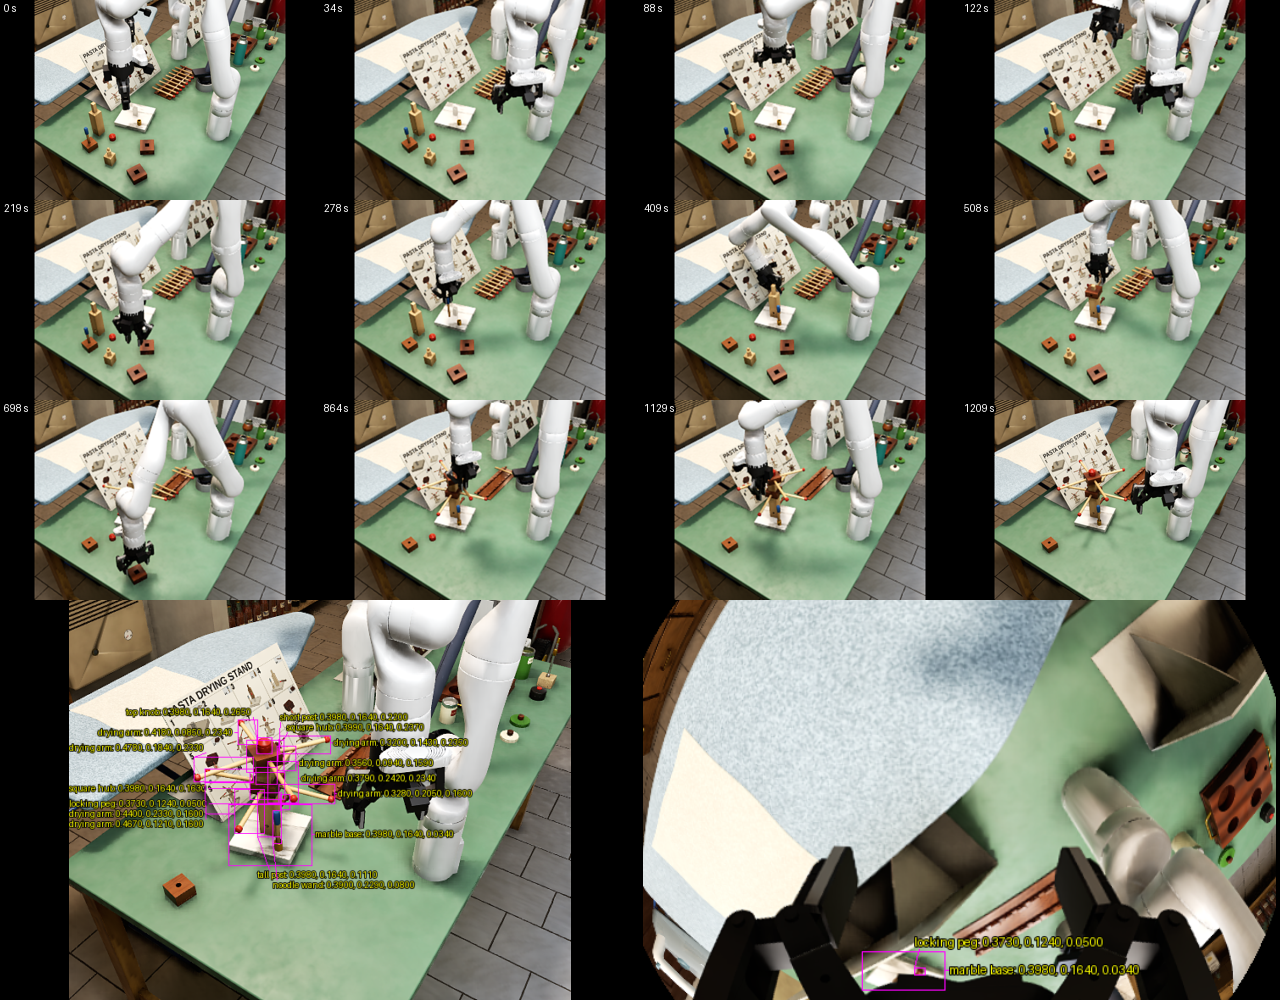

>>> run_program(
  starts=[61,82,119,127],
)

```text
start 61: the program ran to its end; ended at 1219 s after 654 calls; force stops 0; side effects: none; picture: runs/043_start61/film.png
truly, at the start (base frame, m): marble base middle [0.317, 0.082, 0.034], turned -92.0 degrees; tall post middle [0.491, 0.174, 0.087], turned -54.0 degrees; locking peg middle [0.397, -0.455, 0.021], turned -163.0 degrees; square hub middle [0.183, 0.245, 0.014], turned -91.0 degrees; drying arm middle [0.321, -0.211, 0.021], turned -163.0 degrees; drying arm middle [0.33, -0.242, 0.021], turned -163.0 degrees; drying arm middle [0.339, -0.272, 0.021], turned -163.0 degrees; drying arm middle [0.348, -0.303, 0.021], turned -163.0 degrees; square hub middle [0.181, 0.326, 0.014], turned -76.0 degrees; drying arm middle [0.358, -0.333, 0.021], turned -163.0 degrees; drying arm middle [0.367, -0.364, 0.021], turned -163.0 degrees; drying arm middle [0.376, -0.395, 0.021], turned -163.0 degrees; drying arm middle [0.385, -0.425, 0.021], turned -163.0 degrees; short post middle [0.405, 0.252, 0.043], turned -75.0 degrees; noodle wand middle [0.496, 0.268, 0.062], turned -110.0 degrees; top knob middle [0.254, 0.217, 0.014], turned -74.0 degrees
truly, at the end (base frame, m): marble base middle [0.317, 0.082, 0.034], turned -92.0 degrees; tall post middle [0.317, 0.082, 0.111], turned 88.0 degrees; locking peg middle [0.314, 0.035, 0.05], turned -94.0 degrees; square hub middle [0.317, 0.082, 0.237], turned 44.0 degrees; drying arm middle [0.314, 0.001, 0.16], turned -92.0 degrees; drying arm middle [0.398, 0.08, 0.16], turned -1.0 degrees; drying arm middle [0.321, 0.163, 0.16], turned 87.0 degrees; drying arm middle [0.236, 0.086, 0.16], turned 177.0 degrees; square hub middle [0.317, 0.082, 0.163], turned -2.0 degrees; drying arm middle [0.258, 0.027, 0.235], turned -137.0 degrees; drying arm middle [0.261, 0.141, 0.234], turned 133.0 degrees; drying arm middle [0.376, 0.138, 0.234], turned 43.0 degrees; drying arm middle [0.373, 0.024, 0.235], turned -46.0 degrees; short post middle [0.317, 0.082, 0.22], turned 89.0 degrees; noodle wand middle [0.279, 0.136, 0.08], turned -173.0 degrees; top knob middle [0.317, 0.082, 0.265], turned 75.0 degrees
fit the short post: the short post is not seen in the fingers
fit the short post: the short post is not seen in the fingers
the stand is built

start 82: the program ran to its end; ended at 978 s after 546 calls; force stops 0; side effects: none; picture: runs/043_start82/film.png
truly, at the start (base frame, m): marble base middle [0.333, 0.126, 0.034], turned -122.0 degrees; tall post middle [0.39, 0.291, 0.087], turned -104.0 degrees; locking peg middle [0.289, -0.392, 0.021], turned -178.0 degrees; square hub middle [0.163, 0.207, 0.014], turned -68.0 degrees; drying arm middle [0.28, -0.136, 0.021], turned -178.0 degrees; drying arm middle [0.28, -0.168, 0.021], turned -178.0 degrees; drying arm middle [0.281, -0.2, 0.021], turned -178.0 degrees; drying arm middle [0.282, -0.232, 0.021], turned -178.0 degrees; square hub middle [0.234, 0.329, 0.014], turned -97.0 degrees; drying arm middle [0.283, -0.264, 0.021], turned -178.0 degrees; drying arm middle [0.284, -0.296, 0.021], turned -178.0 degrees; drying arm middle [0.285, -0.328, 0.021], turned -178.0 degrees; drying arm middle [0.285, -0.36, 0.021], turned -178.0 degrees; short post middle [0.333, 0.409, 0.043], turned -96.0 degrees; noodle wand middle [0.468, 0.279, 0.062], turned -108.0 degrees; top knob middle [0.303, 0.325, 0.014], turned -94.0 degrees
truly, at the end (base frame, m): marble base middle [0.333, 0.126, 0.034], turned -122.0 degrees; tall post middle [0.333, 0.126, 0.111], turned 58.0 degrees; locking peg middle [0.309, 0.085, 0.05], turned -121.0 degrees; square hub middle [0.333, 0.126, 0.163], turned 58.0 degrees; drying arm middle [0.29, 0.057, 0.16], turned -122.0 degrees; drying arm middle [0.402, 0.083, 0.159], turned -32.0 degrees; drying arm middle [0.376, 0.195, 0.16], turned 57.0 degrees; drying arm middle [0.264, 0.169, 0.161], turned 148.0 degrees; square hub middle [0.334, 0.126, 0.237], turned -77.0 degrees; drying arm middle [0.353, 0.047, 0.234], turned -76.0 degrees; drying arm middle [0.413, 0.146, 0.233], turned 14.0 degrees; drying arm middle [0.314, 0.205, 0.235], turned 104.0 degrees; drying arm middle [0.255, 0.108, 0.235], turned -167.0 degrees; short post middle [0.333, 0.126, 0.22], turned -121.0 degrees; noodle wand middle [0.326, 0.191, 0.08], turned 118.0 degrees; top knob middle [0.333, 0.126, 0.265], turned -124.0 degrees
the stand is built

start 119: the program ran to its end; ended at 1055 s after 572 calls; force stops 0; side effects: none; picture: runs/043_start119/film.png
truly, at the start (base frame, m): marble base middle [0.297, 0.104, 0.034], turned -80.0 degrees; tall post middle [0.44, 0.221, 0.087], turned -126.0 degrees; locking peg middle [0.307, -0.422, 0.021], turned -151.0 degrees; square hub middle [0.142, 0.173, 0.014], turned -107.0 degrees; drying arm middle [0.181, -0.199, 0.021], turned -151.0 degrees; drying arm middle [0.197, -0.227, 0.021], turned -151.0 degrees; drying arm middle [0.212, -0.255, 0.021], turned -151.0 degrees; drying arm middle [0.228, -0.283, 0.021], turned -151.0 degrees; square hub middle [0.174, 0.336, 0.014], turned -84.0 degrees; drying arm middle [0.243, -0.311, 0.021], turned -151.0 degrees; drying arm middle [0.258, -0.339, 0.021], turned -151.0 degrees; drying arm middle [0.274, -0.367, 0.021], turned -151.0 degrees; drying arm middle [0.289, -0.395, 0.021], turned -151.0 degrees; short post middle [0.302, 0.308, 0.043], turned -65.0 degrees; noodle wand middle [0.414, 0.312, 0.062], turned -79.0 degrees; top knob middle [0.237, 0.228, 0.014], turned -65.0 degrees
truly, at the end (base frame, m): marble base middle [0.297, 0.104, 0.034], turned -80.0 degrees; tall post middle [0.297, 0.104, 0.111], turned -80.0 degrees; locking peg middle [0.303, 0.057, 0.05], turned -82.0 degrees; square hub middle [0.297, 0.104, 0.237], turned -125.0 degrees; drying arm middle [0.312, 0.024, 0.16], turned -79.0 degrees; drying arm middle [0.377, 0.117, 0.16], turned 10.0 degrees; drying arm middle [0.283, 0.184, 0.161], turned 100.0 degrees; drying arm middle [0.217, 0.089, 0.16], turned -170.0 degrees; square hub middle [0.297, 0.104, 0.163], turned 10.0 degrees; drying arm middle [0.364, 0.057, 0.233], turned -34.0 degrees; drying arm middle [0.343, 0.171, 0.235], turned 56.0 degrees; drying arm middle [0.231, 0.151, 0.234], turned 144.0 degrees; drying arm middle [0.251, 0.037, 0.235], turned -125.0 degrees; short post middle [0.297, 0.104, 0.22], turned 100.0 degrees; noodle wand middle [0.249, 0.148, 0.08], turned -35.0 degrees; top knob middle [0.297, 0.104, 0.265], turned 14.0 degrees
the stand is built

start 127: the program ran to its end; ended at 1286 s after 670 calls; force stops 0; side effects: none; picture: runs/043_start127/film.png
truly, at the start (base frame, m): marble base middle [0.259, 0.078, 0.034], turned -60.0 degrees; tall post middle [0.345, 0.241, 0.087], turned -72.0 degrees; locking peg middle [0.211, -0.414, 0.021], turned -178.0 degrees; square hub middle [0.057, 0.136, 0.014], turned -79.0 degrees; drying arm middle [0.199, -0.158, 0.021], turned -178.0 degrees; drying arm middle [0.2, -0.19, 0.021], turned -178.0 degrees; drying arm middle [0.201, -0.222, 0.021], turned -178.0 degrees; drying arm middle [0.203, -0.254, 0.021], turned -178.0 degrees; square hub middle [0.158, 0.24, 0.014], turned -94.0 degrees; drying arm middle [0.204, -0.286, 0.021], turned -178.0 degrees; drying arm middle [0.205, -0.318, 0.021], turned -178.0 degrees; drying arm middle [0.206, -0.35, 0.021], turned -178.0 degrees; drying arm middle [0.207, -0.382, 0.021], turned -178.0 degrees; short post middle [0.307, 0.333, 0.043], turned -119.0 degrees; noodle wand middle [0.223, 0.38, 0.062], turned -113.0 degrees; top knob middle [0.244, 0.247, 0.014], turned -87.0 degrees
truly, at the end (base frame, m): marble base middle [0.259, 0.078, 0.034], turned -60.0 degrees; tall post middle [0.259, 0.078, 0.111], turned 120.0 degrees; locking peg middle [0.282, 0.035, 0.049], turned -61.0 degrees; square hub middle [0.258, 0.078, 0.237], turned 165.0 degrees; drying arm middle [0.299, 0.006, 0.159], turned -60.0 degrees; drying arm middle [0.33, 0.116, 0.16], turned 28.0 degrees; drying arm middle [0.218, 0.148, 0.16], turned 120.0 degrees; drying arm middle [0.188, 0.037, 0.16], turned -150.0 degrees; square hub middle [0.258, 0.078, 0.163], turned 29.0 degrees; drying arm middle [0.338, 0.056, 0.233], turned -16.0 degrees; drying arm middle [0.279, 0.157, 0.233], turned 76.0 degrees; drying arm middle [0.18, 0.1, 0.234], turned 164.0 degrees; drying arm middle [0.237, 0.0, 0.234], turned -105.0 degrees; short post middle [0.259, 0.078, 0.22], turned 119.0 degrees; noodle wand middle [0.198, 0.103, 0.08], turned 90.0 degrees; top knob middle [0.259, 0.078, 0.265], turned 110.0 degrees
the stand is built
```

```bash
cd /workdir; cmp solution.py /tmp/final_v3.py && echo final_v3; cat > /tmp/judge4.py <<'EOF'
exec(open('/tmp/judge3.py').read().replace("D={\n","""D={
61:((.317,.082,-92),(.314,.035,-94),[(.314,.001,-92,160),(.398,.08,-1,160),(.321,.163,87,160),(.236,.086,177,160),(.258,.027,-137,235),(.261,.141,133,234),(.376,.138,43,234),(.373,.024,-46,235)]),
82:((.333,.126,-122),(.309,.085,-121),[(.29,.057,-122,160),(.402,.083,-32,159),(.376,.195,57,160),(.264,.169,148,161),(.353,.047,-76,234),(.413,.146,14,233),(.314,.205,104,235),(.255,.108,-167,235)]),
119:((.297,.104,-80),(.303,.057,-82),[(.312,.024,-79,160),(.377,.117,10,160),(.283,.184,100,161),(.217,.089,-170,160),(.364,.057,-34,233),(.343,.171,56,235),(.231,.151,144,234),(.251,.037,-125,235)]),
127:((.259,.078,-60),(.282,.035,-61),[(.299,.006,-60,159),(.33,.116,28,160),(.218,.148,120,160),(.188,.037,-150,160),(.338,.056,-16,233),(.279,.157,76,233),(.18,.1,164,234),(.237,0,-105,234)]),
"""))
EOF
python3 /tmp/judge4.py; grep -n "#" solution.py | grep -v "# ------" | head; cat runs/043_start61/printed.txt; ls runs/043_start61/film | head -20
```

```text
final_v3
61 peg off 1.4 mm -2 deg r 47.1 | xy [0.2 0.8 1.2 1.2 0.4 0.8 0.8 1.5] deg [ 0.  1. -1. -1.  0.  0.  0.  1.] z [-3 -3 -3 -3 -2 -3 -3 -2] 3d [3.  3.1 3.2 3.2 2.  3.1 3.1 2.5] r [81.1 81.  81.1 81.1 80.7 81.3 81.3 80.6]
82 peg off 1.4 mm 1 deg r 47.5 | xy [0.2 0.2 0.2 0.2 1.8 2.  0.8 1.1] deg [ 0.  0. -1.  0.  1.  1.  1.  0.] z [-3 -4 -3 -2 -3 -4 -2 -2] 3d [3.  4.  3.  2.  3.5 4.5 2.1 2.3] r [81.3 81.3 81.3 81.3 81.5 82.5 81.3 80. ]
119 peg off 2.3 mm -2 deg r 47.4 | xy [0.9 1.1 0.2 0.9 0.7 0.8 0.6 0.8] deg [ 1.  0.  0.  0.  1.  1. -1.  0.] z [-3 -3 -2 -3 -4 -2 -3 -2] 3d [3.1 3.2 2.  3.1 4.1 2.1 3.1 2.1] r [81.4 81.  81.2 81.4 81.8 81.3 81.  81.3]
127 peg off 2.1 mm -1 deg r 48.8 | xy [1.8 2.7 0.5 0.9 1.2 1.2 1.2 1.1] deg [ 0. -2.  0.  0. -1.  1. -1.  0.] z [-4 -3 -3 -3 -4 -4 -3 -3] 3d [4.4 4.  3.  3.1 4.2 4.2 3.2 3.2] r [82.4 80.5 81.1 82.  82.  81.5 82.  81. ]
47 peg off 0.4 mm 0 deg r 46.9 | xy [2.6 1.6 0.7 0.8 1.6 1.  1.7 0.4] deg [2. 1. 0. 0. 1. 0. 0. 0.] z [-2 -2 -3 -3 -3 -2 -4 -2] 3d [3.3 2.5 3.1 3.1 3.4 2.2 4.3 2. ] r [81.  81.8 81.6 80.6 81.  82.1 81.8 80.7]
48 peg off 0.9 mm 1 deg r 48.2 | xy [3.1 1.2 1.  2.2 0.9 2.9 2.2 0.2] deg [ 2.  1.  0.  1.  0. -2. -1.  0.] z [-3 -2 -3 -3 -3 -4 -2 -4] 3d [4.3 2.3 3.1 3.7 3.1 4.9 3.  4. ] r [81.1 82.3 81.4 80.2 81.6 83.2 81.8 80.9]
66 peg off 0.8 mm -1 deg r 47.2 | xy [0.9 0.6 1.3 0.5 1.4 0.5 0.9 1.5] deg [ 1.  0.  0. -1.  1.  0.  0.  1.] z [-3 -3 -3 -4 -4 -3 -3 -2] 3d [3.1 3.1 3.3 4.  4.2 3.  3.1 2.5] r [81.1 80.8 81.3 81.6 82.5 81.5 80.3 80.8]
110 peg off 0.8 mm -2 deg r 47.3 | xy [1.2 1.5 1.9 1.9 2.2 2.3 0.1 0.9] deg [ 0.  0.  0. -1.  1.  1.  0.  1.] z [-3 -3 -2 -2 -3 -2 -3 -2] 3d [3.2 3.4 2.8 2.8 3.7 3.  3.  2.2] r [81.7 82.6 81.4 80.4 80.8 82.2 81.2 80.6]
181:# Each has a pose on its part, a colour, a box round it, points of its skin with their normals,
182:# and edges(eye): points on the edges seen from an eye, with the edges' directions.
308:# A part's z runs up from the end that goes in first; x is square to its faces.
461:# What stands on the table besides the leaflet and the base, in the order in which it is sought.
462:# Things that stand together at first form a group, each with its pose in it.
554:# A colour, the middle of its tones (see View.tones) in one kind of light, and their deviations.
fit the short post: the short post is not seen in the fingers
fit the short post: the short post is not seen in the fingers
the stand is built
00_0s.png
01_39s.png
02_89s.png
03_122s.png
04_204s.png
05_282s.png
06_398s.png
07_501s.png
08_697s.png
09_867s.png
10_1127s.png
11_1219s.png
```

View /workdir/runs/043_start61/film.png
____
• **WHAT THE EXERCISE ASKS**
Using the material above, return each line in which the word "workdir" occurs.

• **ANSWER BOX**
cd /workdir; cmp solution.py /tmp/final_v3.py && echo final_v3; cat > /tmp/judge4.py <<'EOF'
View /workdir/runs/043_start61/film.png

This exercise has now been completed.